According to the Mayo Clinic, imited evidence suggests kombucha tea may offer benefits similar to probiotic supplements, including promoting a healthy immune system and preventing constipation.
There have been no clinical trials or support published in any scientific journal.
In China, a drink called jun, or xun, is a slightly different form of kombucha. It is made from green tea instead of black tea, and with honey instead of cane sugar. And a plus for some: It lacks the vinegar “bite” common in traditional kombucha.
Wild Tonic’s versions are delightfully refreshing and smooth: elegantly effervescent with light, dancing flavors as enjoyable as a mocktail or a wine spritz without the wine.
You can use it as a mixer for cocktails, or move right ahead to their hard jun kombucha, with a 5.6% A.B.V. (11.2 proof, slightly more alcohol than a glass of Moscato d’Asti wine).
The line is certified USDA Organic, and is made from organic green teas, fruits, herbs, spices, and flowers.
The traditional jun kombucha (non-alcoholic) flavors:
Even after the tea is brewed, the spent leaves are sent back to the farm to be used as compost.
The line is available via Amazon/Whole Foods, Drizly, Favor, Instacart, Postmates, Uber Eats, and natural foods retailers (here’s the store locator).
The website will begin to sell directly soon.
*This is called a SCOBY: Symbiotic Colony of Bacteria and Yeast.
**Emperor Qin Shihuan unified China in 221 B.C.E. by conquering the last remaining warring states, and sought to build political stability, military strength, and economic unity. It was he who created the first Wanli Changcheng (Great Wall) on a subcontinental scale. Previously there were a number of changcheng (long walls), but Quin began the Great Wall Of China. He turned to necromancers (magicians, wizards) in search of elixirs, and was taken in by the fallacy that such medicines could be found [source].

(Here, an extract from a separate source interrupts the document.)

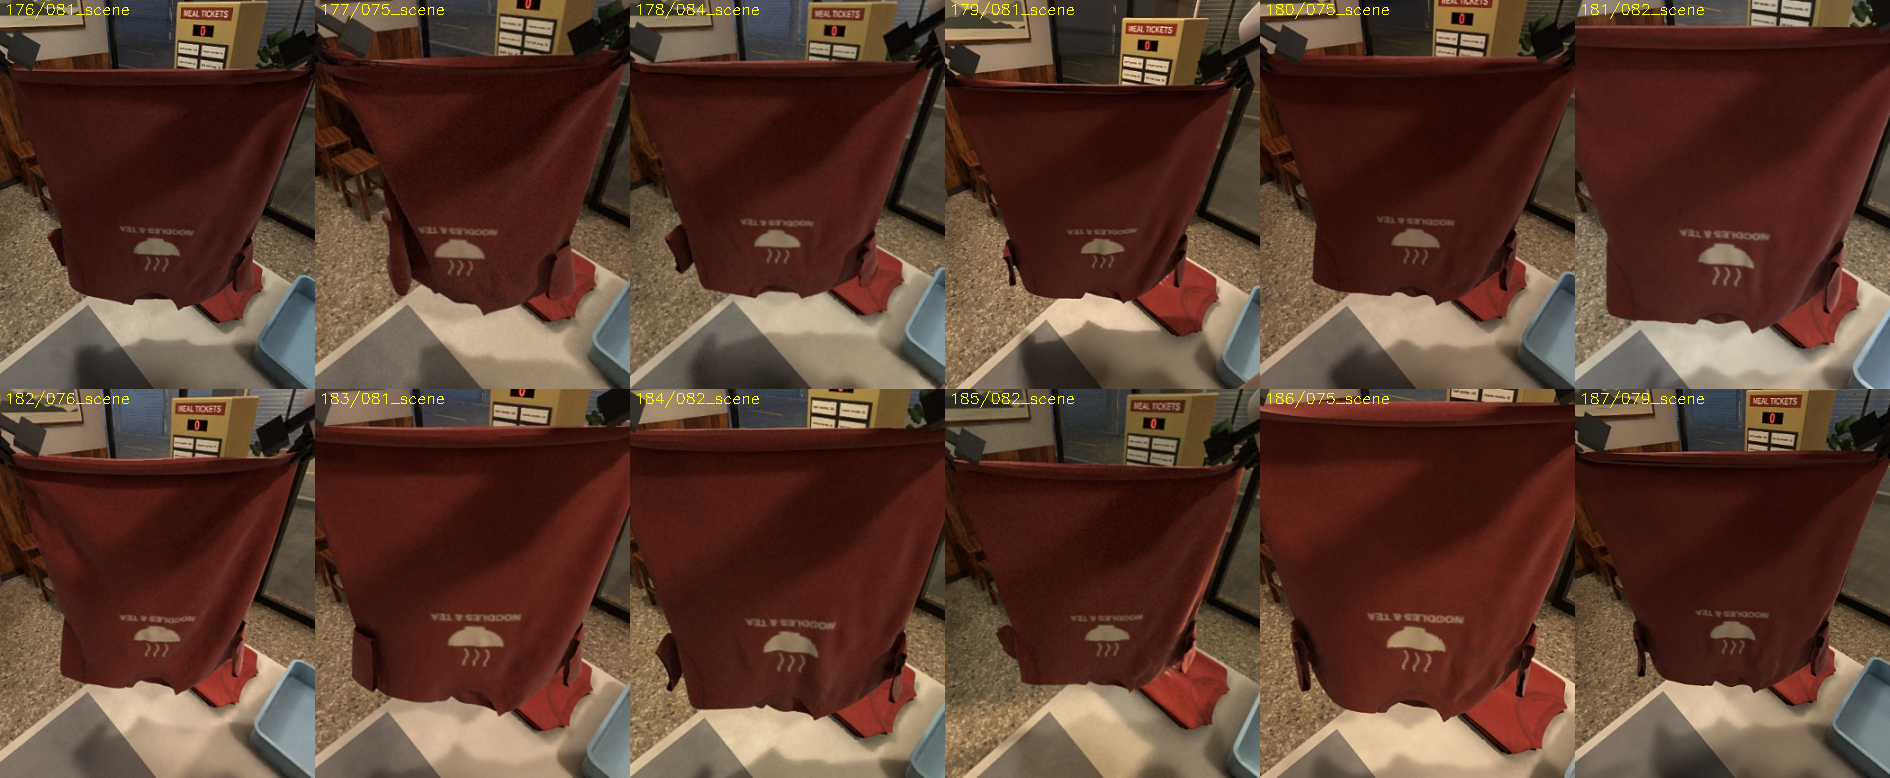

†The Industrial Revolution was the process of changing from an agrarian and handicraft economy to one dominated by industry and machine manufacturing. This process began in Britain in the 18th century, around 1760, and spread to other parts of the world to 1840 (and later in some areas, such as China and India).
††Some websites claim that jun comes from Tibet, where it has been made for 1,000 years. However, books on Tibetan food, and even a specialized book on Himalayan ferments, contain no mention of it. Second, tea was historically difficult to acquire in Tibet as it was not cultivated in the region. Third, green tea has never been popular in Tibet and fourth, the word “jun” does not exist in the Tibetan language. We haven’t yet found who marketed the first jun, but we’re still looking [source].